Five Days (and counting) of Intubation
A week of facing some of the biggest difficulties yet.
Within hours of sharing that though Michael’s situation was bad, it was not getting any better or worse, things changed dramatically. I’d written that some of the scariest things seemed to have resolved, like the coughing up of blood. But throughout the night after that last post went out, Michael once again began to violently cough up fluid with blood in it.

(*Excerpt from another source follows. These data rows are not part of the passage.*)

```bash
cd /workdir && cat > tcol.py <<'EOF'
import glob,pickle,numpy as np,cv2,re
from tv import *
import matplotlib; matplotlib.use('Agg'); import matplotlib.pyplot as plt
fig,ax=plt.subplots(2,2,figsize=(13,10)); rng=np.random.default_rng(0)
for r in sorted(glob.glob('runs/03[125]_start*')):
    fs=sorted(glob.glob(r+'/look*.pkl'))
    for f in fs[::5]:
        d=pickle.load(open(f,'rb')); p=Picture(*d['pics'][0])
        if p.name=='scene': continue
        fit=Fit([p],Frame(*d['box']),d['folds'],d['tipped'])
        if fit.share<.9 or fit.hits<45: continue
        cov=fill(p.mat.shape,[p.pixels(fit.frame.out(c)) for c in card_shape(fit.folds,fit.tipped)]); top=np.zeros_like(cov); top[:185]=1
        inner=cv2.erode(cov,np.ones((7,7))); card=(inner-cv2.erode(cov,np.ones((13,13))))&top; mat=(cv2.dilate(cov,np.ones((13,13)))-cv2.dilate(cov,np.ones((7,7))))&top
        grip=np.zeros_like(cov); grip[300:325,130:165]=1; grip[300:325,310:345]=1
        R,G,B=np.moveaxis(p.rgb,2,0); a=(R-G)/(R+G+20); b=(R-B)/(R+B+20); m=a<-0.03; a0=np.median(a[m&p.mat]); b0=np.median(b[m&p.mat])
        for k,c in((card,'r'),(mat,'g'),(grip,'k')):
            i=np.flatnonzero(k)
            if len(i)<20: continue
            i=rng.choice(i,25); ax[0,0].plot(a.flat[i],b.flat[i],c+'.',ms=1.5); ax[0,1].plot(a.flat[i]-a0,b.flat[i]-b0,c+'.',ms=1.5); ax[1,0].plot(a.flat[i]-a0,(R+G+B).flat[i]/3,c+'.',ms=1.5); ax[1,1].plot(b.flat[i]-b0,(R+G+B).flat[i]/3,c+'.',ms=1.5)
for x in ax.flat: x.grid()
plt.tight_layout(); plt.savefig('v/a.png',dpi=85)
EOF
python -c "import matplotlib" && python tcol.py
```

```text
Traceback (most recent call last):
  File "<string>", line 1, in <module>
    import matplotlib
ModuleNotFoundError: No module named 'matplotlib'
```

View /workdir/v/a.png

We were all hoping the sort of stasis Michael had been in meant everything they were giving him just needed that time to work, and the corner, when it finally turned, was going to be toward moving out of the ICU and into the regular ward and then home. Instead, Monday morning became a minute by minute escalation of things going from bad to worse.
By the time I got there for the visiting hour at noon, it had already been established that the planned Bronchoscopy and Lung Biopsy needed to happen as quickly as possible, that day in fact. Also, because his condition continued to deteriorate, they could no longer do it under the sort of twilight anesthesia one gets during an colonoscopy or endoscopy. It had to be full intubation — the insertion of a breathing tube down his trachea and then connection to a mechanical ventilator (detailed description here, don’t click if squeamish). We could say no, but at the rate he was going, the need for intubation just to stay alive would likely only be a day or two away.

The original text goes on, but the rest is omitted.